In desperation she insisted, ‘John, it is already a quarter to the hour and I am to be at our Aunt Gibson’s for the hour. We must go.’
‘Yes, John, you must not delay your sister in her entertainment,’ Gideon cut across her, his mouth twisting unkindly.
But as Ellie stared at him, her face burning beneath his insulting scrutiny, he pushed John towards her, and leashed the dog.
Even through her own disruptive emotions, Ellie still felt a sharp pang of pain for her brother as he bent to give Rex a fierce hug.
Over John’s head, his voice so low that only Ellie could hear, Gideon said softly to her, ‘You cannot know how pleased I am to have had this chance of meeting with you. Or how much it means to me,’ he added, his voice even lower.
Ellie’s emotions were in turmoil. Without knowing she had done so she took a step towards Gideon, driven by something inside her that was beyond her control. ‘Gideon…’ His name whispered past her lips.
‘Yes?’ Gideon swept her face with an acid look. ‘Aye, it’s just as I thought! Seeing you like this has made me thank God that you are no longer in my life! In fact, I cannot
imagine why I was ever foolish enough to believe I loved you. You are wearing a fine and expensive gown, Miss Pride,’ he told her tauntingly, ‘but your fine clothes cannot hide your true nature. I am grateful that I have been spared the fate that has been handed to your brother and sister, and that my future happiness does not lie in your hands. Aye, for had it done, I know that there would be no happiness for me.’
Then, without giving Ellie a chance to say anything, he turned round and said firmly to John, ‘John, you had best go with your sister, but I promise you that Rex will be safe with me.’
With that he turned on his heel and started to walk away from them, leaving Ellie to stand staring after him, consumed with pain and humiliation.
They had almost reached the Bull and Royal when John burst out, ‘Why didn’t you marry Gideon, Ellie?

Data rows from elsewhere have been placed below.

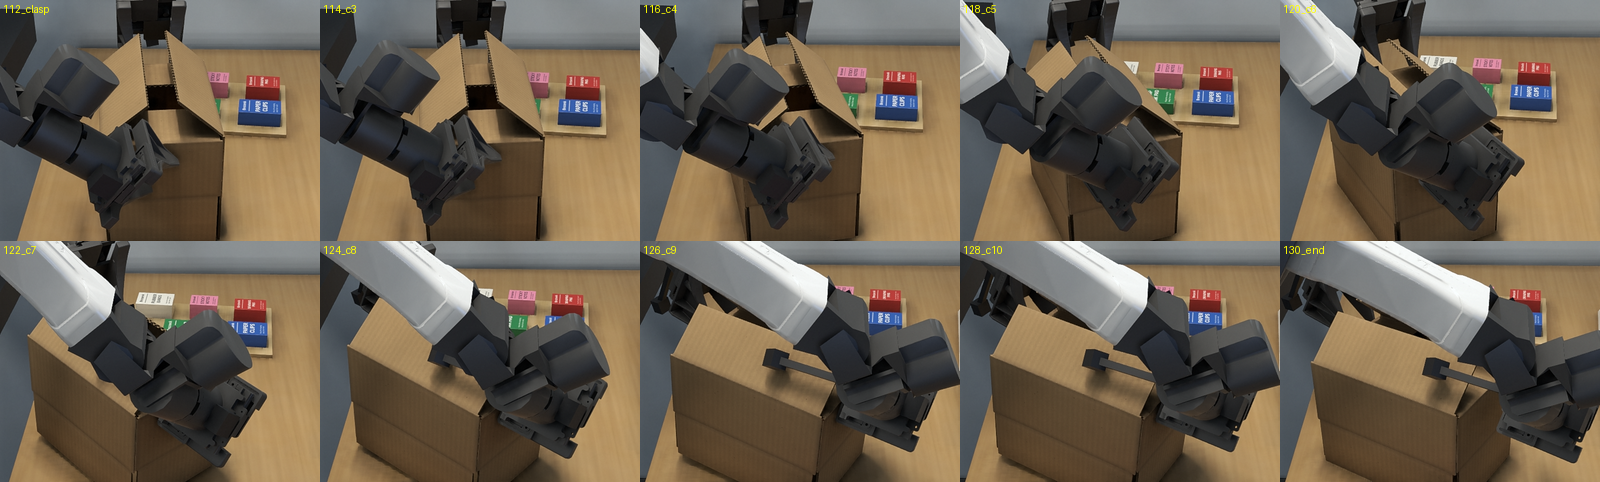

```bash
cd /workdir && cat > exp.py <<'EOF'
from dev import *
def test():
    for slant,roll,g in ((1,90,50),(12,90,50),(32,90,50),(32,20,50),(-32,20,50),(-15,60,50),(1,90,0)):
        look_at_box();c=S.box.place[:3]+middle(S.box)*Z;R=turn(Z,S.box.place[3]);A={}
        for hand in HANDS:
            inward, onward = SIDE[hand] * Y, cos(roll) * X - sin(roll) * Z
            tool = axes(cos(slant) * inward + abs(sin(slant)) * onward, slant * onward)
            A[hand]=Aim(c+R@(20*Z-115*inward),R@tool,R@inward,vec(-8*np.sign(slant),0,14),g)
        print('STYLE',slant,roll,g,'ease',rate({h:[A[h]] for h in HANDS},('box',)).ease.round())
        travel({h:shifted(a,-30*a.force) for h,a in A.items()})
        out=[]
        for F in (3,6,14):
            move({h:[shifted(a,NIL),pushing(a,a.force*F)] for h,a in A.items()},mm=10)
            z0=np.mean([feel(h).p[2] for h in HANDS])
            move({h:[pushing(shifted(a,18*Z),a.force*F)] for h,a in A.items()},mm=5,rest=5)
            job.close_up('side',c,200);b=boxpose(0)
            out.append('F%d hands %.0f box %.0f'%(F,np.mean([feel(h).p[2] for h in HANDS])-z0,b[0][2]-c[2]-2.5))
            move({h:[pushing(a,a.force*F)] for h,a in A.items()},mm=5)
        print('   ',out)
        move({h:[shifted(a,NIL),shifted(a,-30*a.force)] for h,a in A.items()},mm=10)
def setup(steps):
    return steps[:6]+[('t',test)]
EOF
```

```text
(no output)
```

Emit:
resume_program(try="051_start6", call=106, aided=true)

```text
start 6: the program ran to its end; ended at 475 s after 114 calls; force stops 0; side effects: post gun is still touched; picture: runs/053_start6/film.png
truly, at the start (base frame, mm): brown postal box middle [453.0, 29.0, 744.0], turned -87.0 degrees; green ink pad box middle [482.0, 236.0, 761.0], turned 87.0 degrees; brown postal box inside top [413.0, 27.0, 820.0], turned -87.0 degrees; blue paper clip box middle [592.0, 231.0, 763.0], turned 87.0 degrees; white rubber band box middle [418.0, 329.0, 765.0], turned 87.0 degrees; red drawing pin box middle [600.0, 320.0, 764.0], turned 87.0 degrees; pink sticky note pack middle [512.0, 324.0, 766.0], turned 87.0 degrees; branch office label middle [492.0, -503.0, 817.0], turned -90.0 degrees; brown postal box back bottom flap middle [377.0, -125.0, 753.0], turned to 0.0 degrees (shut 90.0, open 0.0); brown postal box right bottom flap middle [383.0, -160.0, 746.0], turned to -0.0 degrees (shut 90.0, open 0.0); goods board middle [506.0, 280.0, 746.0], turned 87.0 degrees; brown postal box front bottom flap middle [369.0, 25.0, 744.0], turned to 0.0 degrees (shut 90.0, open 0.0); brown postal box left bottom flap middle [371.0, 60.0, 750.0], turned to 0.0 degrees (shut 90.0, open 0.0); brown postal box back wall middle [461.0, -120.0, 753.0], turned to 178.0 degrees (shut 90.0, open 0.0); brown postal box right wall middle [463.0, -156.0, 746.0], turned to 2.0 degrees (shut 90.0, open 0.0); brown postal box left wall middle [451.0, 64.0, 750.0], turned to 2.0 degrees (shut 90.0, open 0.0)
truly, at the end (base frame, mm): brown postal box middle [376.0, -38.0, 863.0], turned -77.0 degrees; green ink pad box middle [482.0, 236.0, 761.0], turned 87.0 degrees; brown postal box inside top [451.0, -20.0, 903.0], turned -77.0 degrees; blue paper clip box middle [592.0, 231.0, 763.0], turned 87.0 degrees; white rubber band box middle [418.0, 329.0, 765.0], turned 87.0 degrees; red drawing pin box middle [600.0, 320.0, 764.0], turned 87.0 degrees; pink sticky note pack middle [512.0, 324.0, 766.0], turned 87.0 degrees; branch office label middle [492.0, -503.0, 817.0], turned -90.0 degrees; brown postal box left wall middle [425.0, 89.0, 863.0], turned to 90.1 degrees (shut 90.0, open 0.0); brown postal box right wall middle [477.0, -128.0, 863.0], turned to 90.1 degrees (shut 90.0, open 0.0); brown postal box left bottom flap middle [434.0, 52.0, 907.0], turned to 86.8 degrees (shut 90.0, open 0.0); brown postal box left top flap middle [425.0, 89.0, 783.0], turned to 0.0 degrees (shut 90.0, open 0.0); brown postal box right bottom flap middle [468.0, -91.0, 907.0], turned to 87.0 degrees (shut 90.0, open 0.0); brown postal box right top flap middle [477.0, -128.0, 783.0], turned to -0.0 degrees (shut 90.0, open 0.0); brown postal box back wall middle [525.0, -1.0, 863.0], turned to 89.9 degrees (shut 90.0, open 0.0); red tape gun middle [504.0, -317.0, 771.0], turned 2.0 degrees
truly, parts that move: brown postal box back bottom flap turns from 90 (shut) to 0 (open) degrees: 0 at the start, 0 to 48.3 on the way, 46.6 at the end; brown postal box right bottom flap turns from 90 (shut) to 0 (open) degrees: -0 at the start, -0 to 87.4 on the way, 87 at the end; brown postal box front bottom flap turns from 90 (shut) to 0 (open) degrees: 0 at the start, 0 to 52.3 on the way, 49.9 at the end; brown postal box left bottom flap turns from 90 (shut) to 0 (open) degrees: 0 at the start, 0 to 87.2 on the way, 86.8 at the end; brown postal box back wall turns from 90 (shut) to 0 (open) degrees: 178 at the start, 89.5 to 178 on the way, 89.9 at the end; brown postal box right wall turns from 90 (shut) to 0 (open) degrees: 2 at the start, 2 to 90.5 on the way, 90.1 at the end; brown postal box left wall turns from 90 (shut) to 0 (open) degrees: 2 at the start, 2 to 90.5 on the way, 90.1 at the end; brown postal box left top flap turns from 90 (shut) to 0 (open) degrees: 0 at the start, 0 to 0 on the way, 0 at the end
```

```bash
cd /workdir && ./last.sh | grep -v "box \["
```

If you had done so then we would all have been happy, because Connie and me and the baby could have lived with you.’
And then he ran the rest of the distance to the hotel, leaving her to follow him.
The aunts and uncles were lined up waiting in the private parlour, immediately demanding an explanation for Ellie’s absence, whilst her Uncle Jepson had grabbed hold of John by his ear and was loudly berating him.
‘How dare you leave this place without my permission? A sound whipping is what you deserve, my lad, and a sound whipping is what you shall get.’
Ellie stiffened, all her protective instincts aroused at this threat to her brother.
‘No,’ she protested. ‘You must not blame John, Uncle. I am the one who is to blame. Until Connie reminded me, I had forgotten that John had asked me if it would be all right for him to go and see his dog.’ Ellie could see the fury in her uncle’s eyes but she refused to be cowed by it. She would not stand by and see her brother whipped!
‘Indeed, and since when have you had the authority to say what anyone should and shouldn’t have permission to do, miss?’ her Aunt Emily demanded peevishly.